Michael J. McCann, a senior planner with COTA, and Matt Selhorst, transportation planning manager in the Columbus office of HDR Engineering Inc., a consultant on the nearly $40-million project, provided an update on progress at the June 10 quarterly luncheon of the Northland Area Business Association.

NABA President Dave Cooper sits on a stakeholders committee for the BRT process.

"COTA's very excited to tell you about a project we've been working on the last few years," McCann said.

BRT, which has met with great success in Cleveland and elsewhere around the country, is a much less costly alternative to light rail and offers many of the same benefits, the senior planner told business association members.

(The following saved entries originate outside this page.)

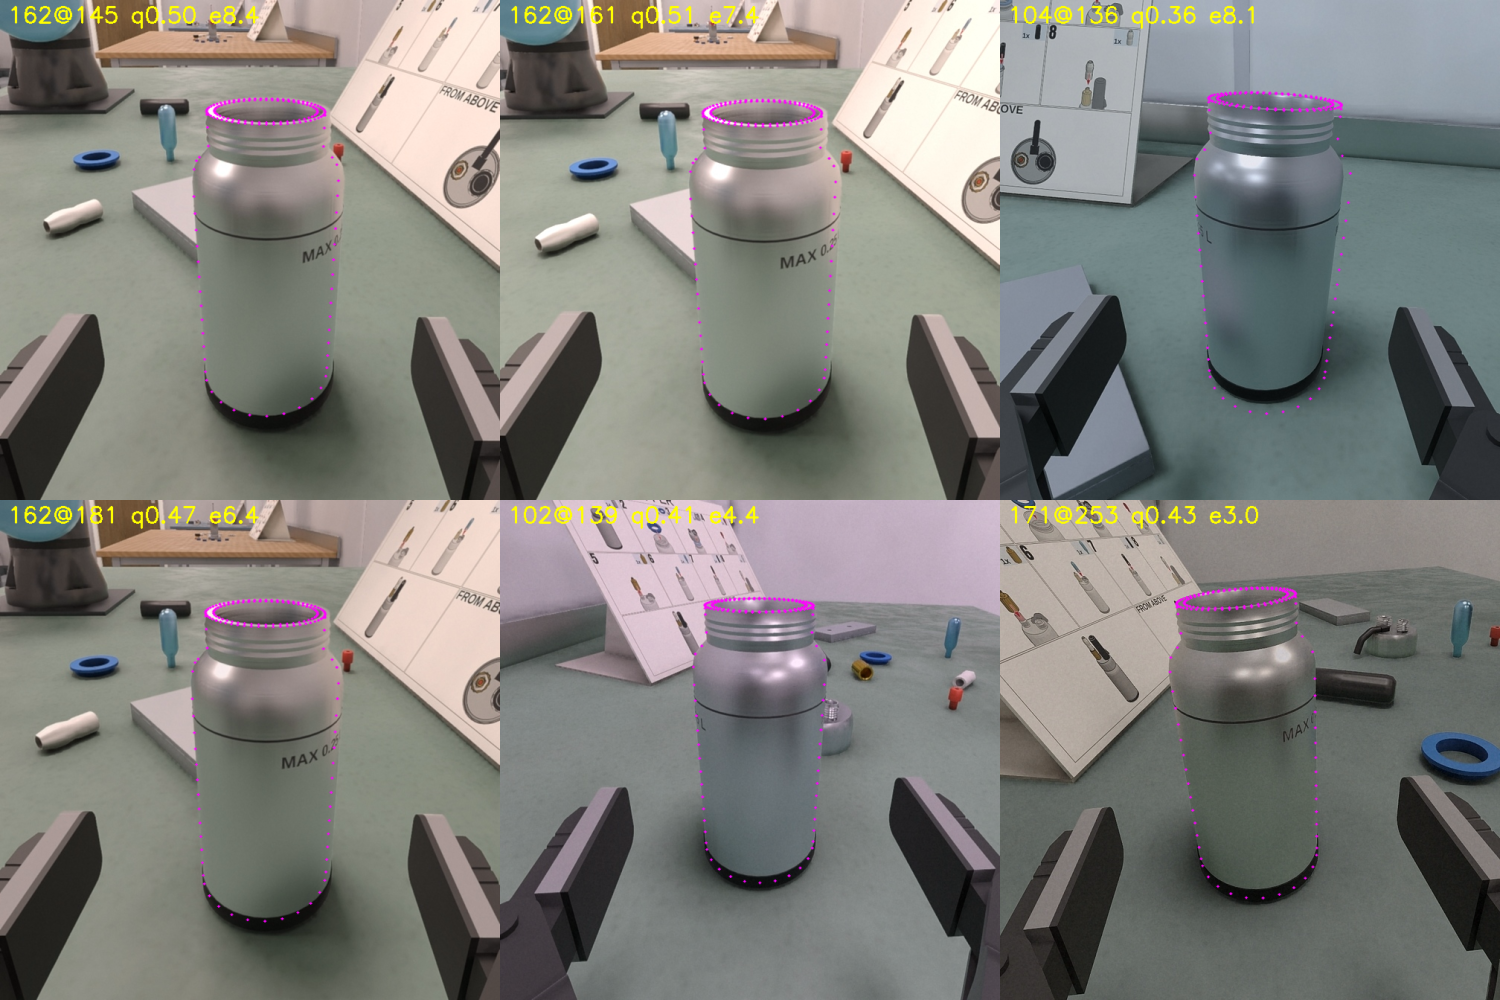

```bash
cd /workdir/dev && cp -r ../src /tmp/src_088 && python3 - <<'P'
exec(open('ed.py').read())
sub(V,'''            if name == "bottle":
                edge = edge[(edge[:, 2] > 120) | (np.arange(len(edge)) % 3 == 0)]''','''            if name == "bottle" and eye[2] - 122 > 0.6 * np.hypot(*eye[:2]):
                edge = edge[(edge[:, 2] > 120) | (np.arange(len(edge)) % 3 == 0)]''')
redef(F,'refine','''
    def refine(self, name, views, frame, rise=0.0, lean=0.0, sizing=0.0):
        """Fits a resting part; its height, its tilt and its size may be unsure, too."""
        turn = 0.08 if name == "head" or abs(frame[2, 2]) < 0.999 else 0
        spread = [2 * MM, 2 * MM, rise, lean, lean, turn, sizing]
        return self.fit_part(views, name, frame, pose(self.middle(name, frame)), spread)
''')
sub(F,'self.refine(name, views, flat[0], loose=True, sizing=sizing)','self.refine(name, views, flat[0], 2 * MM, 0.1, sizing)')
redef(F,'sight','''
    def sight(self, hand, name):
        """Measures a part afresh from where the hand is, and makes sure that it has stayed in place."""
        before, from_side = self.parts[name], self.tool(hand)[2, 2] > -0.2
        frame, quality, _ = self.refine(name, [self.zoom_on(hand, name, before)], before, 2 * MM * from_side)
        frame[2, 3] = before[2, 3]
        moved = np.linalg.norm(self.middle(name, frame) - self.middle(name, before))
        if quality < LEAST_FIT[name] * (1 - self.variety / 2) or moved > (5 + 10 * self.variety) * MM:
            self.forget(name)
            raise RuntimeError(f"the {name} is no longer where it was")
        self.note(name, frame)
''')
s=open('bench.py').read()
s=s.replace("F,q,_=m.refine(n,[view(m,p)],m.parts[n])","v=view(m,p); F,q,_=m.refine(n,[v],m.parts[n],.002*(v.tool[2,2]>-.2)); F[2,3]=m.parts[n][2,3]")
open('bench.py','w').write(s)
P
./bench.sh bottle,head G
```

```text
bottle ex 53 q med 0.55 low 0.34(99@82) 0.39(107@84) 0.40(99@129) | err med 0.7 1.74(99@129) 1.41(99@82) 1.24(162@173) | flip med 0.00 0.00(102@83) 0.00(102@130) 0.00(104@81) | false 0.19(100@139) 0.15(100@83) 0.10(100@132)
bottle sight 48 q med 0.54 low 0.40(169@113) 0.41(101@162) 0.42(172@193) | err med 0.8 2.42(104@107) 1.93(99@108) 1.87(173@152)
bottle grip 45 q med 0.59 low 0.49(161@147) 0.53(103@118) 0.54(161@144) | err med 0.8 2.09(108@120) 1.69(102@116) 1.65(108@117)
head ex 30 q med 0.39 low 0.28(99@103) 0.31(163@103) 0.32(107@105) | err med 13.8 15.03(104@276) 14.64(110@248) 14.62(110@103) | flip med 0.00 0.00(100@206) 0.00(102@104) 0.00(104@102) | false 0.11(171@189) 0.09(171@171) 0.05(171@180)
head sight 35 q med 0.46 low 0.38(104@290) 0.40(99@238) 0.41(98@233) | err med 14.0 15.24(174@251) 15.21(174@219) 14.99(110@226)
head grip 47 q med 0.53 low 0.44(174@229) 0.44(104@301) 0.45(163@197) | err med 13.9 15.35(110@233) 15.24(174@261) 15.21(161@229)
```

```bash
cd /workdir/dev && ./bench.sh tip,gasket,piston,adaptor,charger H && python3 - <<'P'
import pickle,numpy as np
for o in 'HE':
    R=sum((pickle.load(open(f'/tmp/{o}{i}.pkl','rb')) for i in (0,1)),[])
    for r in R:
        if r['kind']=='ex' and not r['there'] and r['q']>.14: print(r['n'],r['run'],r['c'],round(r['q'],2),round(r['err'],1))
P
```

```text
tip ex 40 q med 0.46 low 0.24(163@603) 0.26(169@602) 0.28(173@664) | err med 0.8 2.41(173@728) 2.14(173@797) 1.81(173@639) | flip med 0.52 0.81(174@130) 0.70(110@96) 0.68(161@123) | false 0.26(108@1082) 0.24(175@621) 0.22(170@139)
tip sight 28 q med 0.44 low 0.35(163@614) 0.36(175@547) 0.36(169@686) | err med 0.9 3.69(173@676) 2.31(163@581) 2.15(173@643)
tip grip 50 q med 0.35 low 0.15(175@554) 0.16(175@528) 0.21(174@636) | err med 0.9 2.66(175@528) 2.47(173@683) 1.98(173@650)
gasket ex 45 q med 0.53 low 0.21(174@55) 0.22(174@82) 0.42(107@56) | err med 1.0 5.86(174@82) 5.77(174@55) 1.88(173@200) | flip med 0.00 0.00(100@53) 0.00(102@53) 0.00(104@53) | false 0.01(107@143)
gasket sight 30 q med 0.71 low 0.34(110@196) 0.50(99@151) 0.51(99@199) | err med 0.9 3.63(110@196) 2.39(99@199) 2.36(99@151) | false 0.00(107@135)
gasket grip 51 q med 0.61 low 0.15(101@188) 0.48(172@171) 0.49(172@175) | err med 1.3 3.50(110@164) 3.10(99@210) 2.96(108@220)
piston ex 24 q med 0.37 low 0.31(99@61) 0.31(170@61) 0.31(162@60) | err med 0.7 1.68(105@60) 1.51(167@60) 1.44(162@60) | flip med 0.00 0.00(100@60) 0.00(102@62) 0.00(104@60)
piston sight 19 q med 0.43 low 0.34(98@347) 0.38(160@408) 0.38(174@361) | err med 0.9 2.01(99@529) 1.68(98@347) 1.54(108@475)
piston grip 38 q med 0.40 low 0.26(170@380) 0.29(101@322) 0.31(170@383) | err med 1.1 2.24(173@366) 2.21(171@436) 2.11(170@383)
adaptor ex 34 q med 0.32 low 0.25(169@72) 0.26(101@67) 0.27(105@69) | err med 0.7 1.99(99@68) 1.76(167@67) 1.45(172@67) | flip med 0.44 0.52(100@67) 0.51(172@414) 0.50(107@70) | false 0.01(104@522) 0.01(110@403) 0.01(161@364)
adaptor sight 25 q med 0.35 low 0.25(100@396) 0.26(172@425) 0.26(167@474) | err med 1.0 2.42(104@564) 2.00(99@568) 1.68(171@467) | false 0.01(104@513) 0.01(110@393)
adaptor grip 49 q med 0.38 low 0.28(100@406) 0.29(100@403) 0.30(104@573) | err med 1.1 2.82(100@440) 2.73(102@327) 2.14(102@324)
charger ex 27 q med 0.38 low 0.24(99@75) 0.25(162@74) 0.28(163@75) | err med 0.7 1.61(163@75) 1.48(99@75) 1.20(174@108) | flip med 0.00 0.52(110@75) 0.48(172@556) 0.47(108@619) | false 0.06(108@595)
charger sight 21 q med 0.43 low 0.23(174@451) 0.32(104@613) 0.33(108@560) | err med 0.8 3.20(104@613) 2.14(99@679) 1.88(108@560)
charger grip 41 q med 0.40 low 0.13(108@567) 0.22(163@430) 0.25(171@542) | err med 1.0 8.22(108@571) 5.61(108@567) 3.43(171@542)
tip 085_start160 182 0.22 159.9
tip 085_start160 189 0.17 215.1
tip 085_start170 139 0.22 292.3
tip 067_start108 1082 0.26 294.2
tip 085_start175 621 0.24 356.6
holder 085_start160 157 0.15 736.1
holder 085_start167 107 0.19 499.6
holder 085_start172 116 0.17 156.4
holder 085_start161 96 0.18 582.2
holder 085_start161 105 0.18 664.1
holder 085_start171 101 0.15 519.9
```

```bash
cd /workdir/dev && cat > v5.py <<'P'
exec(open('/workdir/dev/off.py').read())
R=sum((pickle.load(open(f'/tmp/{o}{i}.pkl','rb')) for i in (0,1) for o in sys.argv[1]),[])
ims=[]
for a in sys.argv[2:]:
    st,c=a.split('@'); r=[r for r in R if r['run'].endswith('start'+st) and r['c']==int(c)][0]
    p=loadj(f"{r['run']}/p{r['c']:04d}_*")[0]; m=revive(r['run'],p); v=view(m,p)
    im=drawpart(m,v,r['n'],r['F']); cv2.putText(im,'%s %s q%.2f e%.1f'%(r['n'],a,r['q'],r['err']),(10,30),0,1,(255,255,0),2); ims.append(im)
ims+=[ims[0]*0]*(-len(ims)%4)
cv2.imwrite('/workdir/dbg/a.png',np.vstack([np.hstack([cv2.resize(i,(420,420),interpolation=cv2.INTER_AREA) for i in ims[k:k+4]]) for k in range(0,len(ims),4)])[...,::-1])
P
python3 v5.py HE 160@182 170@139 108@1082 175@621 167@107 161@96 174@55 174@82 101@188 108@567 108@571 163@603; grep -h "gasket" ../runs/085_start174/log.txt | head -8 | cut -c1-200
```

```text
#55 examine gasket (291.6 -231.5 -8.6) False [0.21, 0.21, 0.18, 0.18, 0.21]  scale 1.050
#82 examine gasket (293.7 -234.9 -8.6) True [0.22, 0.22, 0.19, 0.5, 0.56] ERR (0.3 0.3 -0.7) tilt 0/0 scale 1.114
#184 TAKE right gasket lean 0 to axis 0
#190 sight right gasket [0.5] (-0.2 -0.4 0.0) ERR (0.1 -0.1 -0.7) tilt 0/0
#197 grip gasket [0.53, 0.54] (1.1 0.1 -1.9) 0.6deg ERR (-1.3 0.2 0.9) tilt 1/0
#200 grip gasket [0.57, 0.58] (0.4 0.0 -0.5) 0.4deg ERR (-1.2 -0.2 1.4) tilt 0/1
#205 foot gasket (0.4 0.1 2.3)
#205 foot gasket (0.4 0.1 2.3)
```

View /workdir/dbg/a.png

BRT is a "toolkit" of approaches to moving passengers more quickly, according to McCann. These tools include dedicated bus lanes during peak hours in some instances, although that approach won't be taken on the proposed Cleveland Avenue BRT.

Other aspects of speeded-up transit include fewer stops and providing drivers the ability to extend green lights or shorten red ones at intersections, McCann said.

In the case of the Cleveland Avenue line, COTA officials expect to cut travel time along the busy route by 20 percent while increasing ridership by anywhere from 15 to 20 percent, he added.

Once BRT is launched, buses would arrive at the 62 proposed stations, not stops, every 10 minutes during peak travel hours, every 15 minutes the rest of the time, McCann said. The service would operate 16 hours a day Monday through Saturday, 14 hours on Sundays.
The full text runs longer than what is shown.